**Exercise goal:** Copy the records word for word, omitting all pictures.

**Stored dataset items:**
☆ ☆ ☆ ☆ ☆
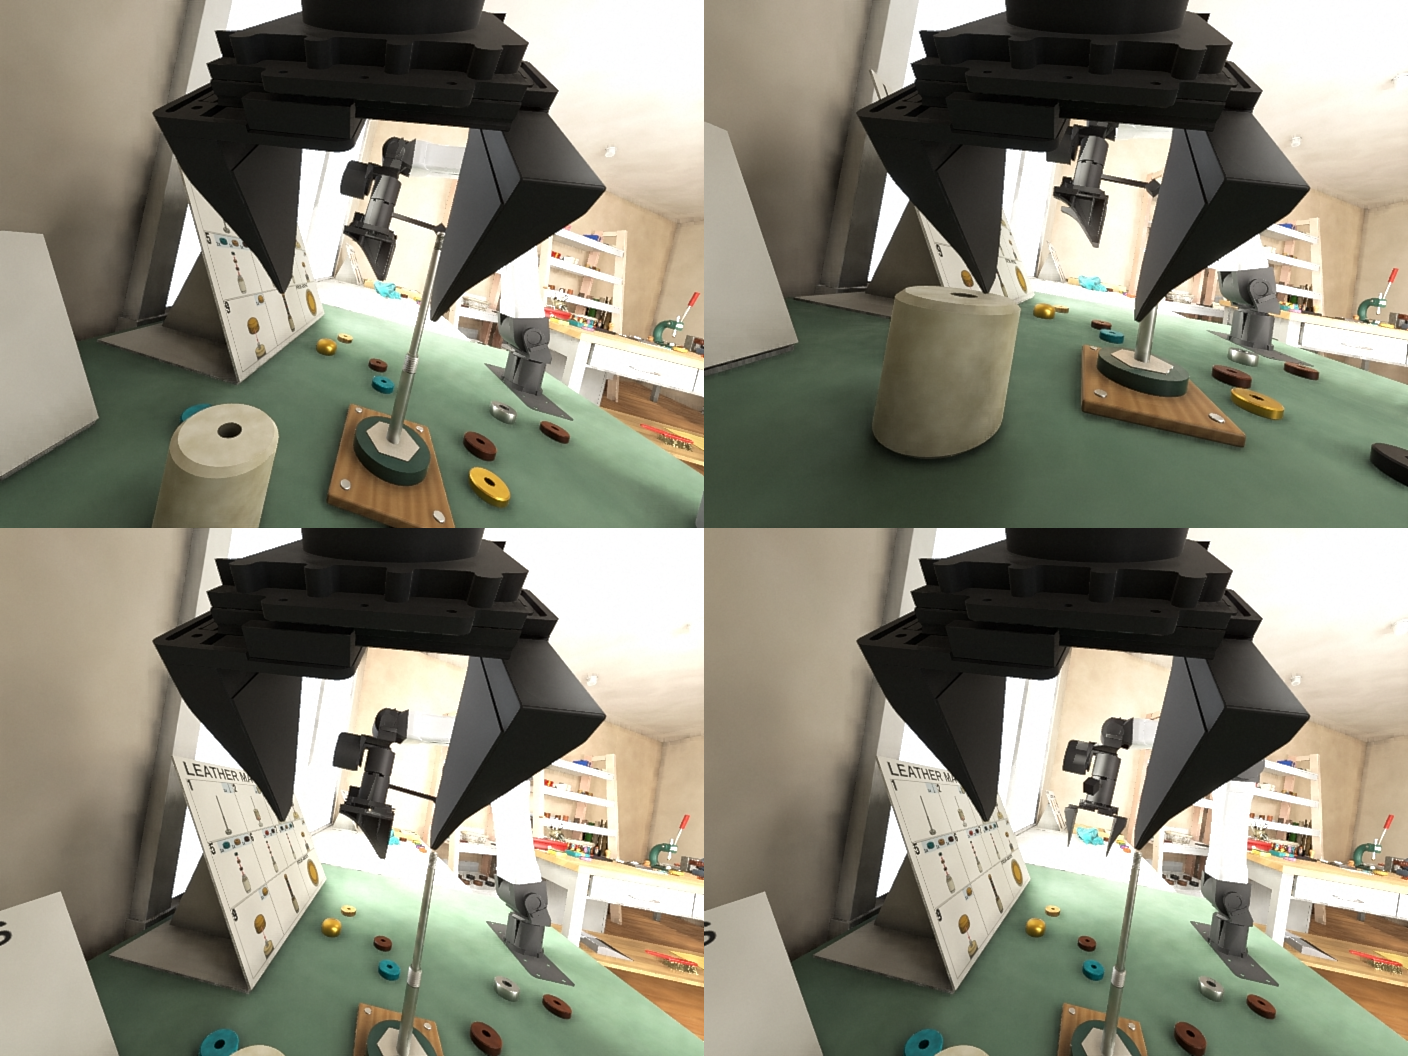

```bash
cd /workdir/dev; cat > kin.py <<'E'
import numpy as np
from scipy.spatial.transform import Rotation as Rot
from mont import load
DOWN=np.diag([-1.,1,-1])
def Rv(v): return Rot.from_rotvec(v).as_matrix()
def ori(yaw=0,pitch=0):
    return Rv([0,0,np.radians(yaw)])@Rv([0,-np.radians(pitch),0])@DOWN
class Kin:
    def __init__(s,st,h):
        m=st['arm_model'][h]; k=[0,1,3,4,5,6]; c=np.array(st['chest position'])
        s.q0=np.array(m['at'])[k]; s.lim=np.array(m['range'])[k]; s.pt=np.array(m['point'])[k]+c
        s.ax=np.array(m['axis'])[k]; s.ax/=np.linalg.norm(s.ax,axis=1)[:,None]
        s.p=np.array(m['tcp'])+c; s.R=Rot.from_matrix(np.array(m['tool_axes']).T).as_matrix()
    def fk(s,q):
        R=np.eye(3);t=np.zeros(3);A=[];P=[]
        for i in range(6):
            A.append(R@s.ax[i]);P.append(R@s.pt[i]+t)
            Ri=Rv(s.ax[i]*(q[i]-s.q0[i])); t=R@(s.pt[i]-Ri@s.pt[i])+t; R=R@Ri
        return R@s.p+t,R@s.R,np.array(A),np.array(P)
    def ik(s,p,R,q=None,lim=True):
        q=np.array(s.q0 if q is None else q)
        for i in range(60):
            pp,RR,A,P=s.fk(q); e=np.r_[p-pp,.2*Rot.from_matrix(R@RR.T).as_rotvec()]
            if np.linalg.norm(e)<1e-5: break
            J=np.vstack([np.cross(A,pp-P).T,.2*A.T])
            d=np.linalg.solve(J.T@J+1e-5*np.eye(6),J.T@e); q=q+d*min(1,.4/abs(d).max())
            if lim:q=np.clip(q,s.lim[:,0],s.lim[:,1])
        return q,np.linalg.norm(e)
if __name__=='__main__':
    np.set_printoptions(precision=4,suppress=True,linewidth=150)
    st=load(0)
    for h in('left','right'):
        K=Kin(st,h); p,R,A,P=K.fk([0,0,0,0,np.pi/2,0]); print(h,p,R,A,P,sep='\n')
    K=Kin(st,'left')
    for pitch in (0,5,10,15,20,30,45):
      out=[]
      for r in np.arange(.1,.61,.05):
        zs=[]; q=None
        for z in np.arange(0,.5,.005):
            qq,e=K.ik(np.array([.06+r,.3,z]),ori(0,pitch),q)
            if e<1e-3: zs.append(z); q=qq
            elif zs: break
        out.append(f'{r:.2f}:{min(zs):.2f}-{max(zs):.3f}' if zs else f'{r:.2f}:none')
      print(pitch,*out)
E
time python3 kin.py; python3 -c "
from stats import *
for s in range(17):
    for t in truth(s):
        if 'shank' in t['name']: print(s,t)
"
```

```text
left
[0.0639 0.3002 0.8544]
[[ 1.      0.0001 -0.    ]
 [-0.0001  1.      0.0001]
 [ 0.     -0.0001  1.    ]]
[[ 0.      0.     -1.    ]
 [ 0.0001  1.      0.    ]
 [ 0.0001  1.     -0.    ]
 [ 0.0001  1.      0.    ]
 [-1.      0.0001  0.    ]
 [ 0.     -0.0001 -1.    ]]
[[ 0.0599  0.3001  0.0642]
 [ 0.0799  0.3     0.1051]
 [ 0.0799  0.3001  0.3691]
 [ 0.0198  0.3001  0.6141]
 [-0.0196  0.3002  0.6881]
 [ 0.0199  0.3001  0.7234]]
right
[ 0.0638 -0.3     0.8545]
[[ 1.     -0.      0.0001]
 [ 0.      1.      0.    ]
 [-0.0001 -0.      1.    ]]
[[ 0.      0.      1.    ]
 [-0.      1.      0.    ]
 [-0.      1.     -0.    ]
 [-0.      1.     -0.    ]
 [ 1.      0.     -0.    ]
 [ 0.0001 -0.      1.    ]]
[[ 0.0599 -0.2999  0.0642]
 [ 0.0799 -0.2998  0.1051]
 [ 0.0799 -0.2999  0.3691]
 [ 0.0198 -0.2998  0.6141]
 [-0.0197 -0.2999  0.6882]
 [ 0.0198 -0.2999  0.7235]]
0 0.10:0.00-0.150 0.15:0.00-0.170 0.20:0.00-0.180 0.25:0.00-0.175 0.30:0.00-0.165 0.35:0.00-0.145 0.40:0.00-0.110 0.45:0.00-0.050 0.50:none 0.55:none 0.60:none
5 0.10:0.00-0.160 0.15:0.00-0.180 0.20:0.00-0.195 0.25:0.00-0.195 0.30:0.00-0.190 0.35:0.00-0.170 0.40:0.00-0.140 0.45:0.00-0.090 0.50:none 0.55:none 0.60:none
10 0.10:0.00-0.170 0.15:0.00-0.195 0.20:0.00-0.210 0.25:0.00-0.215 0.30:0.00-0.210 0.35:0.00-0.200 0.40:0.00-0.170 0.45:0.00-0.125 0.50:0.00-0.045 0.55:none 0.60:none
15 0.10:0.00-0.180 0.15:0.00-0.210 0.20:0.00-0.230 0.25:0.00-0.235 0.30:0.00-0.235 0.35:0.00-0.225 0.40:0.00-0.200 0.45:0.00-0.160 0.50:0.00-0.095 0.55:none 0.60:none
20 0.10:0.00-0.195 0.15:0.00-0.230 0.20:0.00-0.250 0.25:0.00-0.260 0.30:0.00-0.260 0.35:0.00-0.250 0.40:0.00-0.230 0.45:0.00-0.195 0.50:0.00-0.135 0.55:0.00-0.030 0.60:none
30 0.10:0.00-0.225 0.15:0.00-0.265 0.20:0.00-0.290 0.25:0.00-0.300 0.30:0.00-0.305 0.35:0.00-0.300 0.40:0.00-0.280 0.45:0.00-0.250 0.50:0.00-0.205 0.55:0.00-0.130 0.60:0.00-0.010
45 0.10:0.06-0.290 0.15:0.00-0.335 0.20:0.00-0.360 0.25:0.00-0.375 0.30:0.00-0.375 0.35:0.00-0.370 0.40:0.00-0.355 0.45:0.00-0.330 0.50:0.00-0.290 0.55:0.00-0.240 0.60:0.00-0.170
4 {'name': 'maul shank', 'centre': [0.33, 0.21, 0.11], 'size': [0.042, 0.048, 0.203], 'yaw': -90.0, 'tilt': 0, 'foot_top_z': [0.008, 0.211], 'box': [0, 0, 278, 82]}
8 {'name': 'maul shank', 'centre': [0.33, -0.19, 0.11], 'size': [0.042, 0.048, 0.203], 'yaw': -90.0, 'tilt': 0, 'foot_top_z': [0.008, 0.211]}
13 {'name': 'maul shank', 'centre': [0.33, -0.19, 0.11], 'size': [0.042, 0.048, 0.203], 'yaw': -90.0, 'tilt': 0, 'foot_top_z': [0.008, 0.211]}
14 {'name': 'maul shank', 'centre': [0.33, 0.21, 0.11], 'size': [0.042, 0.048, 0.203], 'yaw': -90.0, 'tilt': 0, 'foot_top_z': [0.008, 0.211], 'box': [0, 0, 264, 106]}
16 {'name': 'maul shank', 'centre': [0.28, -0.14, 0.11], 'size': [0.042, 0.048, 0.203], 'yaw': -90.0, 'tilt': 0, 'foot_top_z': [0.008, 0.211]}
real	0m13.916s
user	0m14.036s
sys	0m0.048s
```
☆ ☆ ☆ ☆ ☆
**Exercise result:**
```bash
cd /workdir/dev; cat > kin.py <<'E'
import numpy as np
from scipy.spatial.transform import Rotation as Rot
from mont import load
DOWN=np.diag([-1.,1,-1])
def Rv(v): return Rot.from_rotvec(v).as_matrix()
def ori(yaw=0,pitch=0):
    return Rv([0,0,np.radians(yaw)])@Rv([0,-np.radians(pitch),0])@DOWN
class Kin:
    def __init__(s,st,h):
        m=st['arm_model'][h]; k=[0,1,3,4,5,6]; c=np.array(st['chest position'])
        s.q0=np.array(m['at'])[k]; s.lim=np.array(m['range'])[k]; s.pt=np.array(m['point'])[k]+c
        s.ax=np.array(m['axis'])[k]; s.ax/=np.linalg.norm(s.ax,axis=1)[:,None]
        s.p=np.array(m['tcp'])+c; s.R=Rot.from_matrix(np.array(m['tool_axes']).T).as_matrix()
    def fk(s,q):
        R=np.eye(3);t=np.zeros(3);A=[];P=[]
        for i in range(6):
            A.append(R@s.ax[i]);P.append(R@s.pt[i]+t)
            Ri=Rv(s.ax[i]*(q[i]-s.q0[i])); t=R@(s.pt[i]-Ri@s.pt[i])+t; R=R@Ri
        return R@s.p+t,R@s.R,np.array(A),np.array(P)
    def ik(s,p,R,q=None,lim=True):
        q=np.array(s.q0 if q is None else q)
        for i in range(60):
            pp,RR,A,P=s.fk(q); e=np.r_[p-pp,.2*Rot.from_matrix(R@RR.T).as_rotvec()]
            if np.linalg.norm(e)<1e-5: break
            J=np.vstack([np.cross(A,pp-P).T,.2*A.T])
            d=np.linalg.solve(J.T@J+1e-5*np.eye(6),J.T@e); q=q+d*min(1,.4/abs(d).max())
            if lim:q=np.clip(q,s.lim[:,0],s.lim[:,1])
        return q,np.linalg.norm(e)
if __name__=='__main__':
    np.set_printoptions(precision=4,suppress=True,linewidth=150)
    st=load(0)
    for h in('left','right'):
        K=Kin(st,h); p,R,A,P=K.fk([0,0,0,0,np.pi/2,0]); print(h,p,R,A,P,sep='\n')
    K=Kin(st,'left')
    for pitch in (0,5,10,15,20,30,45):
      out=[]
      for r in np.arange(.1,.61,.05):
        zs=[]; q=None
        for z in np.arange(0,.5,.005):
            qq,e=K.ik(np.array([.06+r,.3,z]),ori(0,pitch),q)
            if e<1e-3: zs.append(z); q=qq
            elif zs: break
        out.append(f'{r:.2f}:{min(zs):.2f}-{max(zs):.3f}' if zs else f'{r:.2f}:none')
      print(pitch,*out)
E
time python3 kin.py; python3 -c "
from stats import *
for s in range(17):
    for t in truth(s):
        if 'shank' in t['name']: print(s,t)
"
```

```text
left
[0.0639 0.3002 0.8544]
[[ 1.      0.0001 -0.    ]
 [-0.0001  1.      0.0001]
 [ 0.     -0.0001  1.    ]]
[[ 0.      0.     -1.    ]
 [ 0.0001  1.      0.    ]
 [ 0.0001  1.     -0.    ]
 [ 0.0001  1.      0.    ]
 [-1.      0.0001  0.    ]
 [ 0.     -0.0001 -1.    ]]
[[ 0.0599  0.3001  0.0642]
 [ 0.0799  0.3     0.1051]
 [ 0.0799  0.3001  0.3691]
 [ 0.0198  0.3001  0.6141]
 [-0.0196  0.3002  0.6881]
 [ 0.0199  0.3001  0.7234]]
right
[ 0.0638 -0.3     0.8545]
[[ 1.     -0.      0.0001]
 [ 0.      1.      0.    ]
 [-0.0001 -0.      1.    ]]
[[ 0.      0.      1.    ]
 [-0.      1.      0.    ]
 [-0.      1.     -0.    ]
 [-0.      1.     -0.    ]
 [ 1.      0.     -0.    ]
 [ 0.0001 -0.      1.    ]]
[[ 0.0599 -0.2999  0.0642]
 [ 0.0799 -0.2998  0.1051]
 [ 0.0799 -0.2999  0.3691]
 [ 0.0198 -0.2998  0.6141]
 [-0.0197 -0.2999  0.6882]
 [ 0.0198 -0.2999  0.7235]]
0 0.10:0.00-0.150 0.15:0.00-0.170 0.20:0.00-0.180 0.25:0.00-0.175 0.30:0.00-0.165 0.35:0.00-0.145 0.40:0.00-0.110 0.45:0.00-0.050 0.50:none 0.55:none 0.60:none
5 0.10:0.00-0.160 0.15:0.00-0.180 0.20:0.00-0.195 0.25:0.00-0.195 0.30:0.00-0.190 0.35:0.00-0.170 0.40:0.00-0.140 0.45:0.00-0.090 0.50:none 0.55:none 0.60:none
10 0.10:0.00-0.170 0.15:0.00-0.195 0.20:0.00-0.210 0.25:0.00-0.215 0.30:0.00-0.210 0.35:0.00-0.200 0.40:0.00-0.170 0.45:0.00-0.125 0.50:0.00-0.045 0.55:none 0.60:none
15 0.10:0.00-0.180 0.15:0.00-0.210 0.20:0.00-0.230 0.25:0.00-0.235 0.30:0.00-0.235 0.35:0.00-0.225 0.40:0.00-0.200 0.45:0.00-0.160 0.50:0.00-0.095 0.55:none 0.60:none
20 0.10:0.00-0.195 0.15:0.00-0.230 0.20:0.00-0.250 0.25:0.00-0.260 0.30:0.00-0.260 0.35:0.00-0.250 0.40:0.00-0.230 0.45:0.00-0.195 0.50:0.00-0.135 0.55:0.00-0.030 0.60:none
30 0.10:0.00-0.225 0.15:0.00-0.265 0.20:0.00-0.290 0.25:0.00-0.300 0.30:0.00-0.305 0.35:0.00-0.300 0.40:0.00-0.280 0.45:0.00-0.250 0.50:0.00-0.205 0.55:0.00-0.130 0.60:0.00-0.010
45 0.10:0.06-0.290 0.15:0.00-0.335 0.20:0.00-0.360 0.25:0.00-0.375 0.30:0.00-0.375 0.35:0.00-0.370 0.40:0.00-0.355 0.45:0.00-0.330 0.50:0.00-0.290 0.55:0.00-0.240 0.60:0.00-0.170
4 {'name': 'maul shank', 'centre': [0.33, 0.21, 0.11], 'size': [0.042, 0.048, 0.203], 'yaw': -90.0, 'tilt': 0, 'foot_top_z': [0.008, 0.211], 'box': [0, 0, 278, 82]}
8 {'name': 'maul shank', 'centre': [0.33, -0.19, 0.11], 'size': [0.042, 0.048, 0.203], 'yaw': -90.0, 'tilt': 0, 'foot_top_z': [0.008, 0.211]}
13 {'name': 'maul shank', 'centre': [0.33, -0.19, 0.11], 'size': [0.042, 0.048, 0.203], 'yaw': -90.0, 'tilt': 0, 'foot_top_z': [0.008, 0.211]}
14 {'name': 'maul shank', 'centre': [0.33, 0.21, 0.11], 'size': [0.042, 0.048, 0.203], 'yaw': -90.0, 'tilt': 0, 'foot_top_z': [0.008, 0.211], 'box': [0, 0, 264, 106]}
16 {'name': 'maul shank', 'centre': [0.28, -0.14, 0.11], 'size': [0.042, 0.048, 0.203], 'yaw': -90.0, 'tilt': 0, 'foot_top_z': [0.008, 0.211]}
real	0m13.916s
user	0m14.036s
sys	0m0.048s
```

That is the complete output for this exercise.